HDFC Bank Signs Rs 1,020-Cr Lease Agreement for 4.5 Lakh Sq Ft Office Space

A significant commercial lease has been signed by HDFC Bank in Mumbai’s Andheri. The bank has secured 4.50 lakh sq ft of space at an annual rental cost of more than ₹1,020 crore, according to documents accessed by CRE Matrix

Documents reveal that HDFC Bank has signed a 10-year lease for a carpet area of nearly 2.73 lakh sq ft within R Square, a commercial building constructed by Histyle Retail Pvt Ltd, a subsidiary of Runwal Realty. This significant lease agreement highlights HDFC Bank’s commitment to expanding its presence in Andheri, Mumbai.

The leasing of the commercial space has been executed through a series of three separate agreements. These agreements cover selected units located on the ground floor, as well as the first through sixth floors of the building. The monthly rental payment for the leased space is ₹6.45 crore, translating to an annual rent exceeding ₹1,020 crore. The lease agreement includes a provision for a 15% rent escalation at the end of every 36 months. 
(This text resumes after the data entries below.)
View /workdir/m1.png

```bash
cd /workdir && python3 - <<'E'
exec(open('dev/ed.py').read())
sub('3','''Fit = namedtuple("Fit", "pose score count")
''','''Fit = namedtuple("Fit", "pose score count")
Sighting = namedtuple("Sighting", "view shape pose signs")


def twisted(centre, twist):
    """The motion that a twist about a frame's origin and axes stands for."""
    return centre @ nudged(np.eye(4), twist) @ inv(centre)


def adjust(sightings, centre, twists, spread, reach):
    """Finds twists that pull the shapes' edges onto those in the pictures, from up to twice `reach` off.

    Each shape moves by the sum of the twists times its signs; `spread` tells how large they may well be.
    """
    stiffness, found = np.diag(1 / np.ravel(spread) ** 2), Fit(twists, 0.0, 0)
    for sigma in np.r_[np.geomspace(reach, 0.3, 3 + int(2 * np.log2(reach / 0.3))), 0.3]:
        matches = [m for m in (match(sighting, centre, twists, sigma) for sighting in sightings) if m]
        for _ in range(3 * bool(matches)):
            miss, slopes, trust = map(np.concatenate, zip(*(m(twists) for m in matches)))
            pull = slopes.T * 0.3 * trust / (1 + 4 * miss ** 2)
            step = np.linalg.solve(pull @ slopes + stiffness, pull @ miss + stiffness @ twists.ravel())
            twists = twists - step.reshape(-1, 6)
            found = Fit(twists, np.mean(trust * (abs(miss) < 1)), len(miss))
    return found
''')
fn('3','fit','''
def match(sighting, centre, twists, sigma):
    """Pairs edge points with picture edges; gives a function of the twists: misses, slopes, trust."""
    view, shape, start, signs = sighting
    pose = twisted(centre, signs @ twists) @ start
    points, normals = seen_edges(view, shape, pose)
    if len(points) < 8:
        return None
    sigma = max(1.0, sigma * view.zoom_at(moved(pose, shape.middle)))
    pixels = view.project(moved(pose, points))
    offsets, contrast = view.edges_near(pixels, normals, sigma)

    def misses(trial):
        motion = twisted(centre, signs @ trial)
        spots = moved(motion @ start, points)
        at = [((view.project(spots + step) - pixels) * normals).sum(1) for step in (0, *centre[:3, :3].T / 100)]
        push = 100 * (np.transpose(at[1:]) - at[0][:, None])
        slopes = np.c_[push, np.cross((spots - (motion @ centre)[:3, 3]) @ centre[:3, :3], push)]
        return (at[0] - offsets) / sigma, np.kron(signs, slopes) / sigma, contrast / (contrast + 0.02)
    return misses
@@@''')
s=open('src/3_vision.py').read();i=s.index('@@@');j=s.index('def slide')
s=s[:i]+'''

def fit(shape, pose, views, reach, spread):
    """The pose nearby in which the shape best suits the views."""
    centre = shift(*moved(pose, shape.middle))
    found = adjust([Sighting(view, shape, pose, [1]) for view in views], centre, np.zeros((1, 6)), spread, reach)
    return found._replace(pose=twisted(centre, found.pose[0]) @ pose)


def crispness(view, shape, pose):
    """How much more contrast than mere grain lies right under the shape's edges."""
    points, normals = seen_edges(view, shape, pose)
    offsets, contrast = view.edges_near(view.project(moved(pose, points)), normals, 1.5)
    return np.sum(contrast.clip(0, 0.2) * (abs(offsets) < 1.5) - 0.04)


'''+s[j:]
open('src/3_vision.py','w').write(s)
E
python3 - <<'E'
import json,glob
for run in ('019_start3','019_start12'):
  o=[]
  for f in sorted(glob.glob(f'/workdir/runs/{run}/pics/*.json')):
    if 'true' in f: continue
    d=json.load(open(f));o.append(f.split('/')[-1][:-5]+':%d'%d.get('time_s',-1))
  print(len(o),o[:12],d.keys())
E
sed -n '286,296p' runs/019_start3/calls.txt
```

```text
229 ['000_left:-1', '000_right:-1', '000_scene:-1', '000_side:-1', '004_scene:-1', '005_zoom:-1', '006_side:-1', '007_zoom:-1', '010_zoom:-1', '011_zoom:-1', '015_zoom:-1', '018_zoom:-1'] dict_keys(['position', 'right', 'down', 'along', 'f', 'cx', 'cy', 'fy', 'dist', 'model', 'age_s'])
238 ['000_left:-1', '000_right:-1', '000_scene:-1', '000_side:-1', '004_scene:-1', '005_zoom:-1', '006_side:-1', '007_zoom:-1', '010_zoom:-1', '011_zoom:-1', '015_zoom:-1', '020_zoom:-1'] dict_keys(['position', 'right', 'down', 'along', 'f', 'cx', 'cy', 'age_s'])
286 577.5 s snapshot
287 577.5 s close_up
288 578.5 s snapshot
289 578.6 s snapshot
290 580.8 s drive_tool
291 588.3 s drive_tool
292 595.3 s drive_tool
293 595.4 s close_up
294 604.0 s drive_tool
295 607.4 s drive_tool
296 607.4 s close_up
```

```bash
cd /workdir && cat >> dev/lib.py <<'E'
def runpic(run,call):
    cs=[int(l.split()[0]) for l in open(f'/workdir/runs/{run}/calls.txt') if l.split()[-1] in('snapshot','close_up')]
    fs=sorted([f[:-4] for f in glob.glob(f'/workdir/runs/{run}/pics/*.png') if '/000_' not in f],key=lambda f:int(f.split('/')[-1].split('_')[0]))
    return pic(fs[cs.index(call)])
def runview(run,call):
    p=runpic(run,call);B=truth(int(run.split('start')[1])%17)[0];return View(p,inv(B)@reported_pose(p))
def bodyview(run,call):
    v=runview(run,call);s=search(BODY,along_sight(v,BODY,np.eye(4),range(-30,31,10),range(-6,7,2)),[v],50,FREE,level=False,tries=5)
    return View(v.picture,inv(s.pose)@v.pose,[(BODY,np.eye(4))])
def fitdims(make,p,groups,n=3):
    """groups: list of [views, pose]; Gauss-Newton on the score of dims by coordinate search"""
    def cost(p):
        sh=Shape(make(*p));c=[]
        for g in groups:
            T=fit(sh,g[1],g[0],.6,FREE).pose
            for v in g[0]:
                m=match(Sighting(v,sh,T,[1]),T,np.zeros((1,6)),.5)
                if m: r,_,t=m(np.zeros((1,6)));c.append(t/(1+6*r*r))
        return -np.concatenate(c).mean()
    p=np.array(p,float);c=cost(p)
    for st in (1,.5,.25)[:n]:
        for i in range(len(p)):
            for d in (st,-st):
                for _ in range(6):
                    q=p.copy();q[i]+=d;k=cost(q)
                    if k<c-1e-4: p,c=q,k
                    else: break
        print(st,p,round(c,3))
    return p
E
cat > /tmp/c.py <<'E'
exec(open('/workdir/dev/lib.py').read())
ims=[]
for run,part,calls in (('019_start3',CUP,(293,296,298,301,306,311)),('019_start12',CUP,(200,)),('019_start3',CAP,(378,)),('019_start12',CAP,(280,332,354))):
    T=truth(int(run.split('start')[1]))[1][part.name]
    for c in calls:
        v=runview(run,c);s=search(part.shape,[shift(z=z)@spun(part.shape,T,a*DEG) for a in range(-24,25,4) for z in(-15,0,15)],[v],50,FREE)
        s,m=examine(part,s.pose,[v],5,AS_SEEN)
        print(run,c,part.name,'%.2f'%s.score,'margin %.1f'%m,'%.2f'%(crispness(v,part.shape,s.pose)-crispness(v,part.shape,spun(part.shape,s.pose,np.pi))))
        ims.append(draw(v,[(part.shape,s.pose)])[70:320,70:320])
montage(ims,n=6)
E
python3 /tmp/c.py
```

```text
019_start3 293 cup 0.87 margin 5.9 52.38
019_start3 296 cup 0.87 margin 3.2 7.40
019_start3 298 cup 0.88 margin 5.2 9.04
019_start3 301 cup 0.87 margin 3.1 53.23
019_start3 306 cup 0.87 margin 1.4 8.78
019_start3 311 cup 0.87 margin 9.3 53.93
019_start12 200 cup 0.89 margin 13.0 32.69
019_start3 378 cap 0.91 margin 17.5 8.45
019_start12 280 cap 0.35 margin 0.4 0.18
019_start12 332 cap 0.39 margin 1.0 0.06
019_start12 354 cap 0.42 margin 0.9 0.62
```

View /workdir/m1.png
The licensee was permitted to commence operations on January 21, 2025, with the agreement subsequently being registered on January 27, 2025. The commercial space features 227 parking spaces. A significant security deposit of ₹116 crore was paid by HDFC Bank as part of the leasing agreement.

Abhishek Kiran Gupta, CEO and co-founder of CRE Matrix and IndexTap.com commented, “Andheri is a growing office market of Mumbai in terms of annual leasing activity, new housing developments, metro, airport, and highway connectivity, hospitality, and everything in between.”

Recent Transactions in Mumbai

In a recent transaction, Tata Investment Corp acquired two office properties totaling 42,743 sq ft in Mumbai’s Wadala area for nearly ₹150 crore. In another transaction last year, Nielsen Media India Private Limited and its subsidiary leased 1.52 lakh square feet of office space in Mumbai’s Goregaon.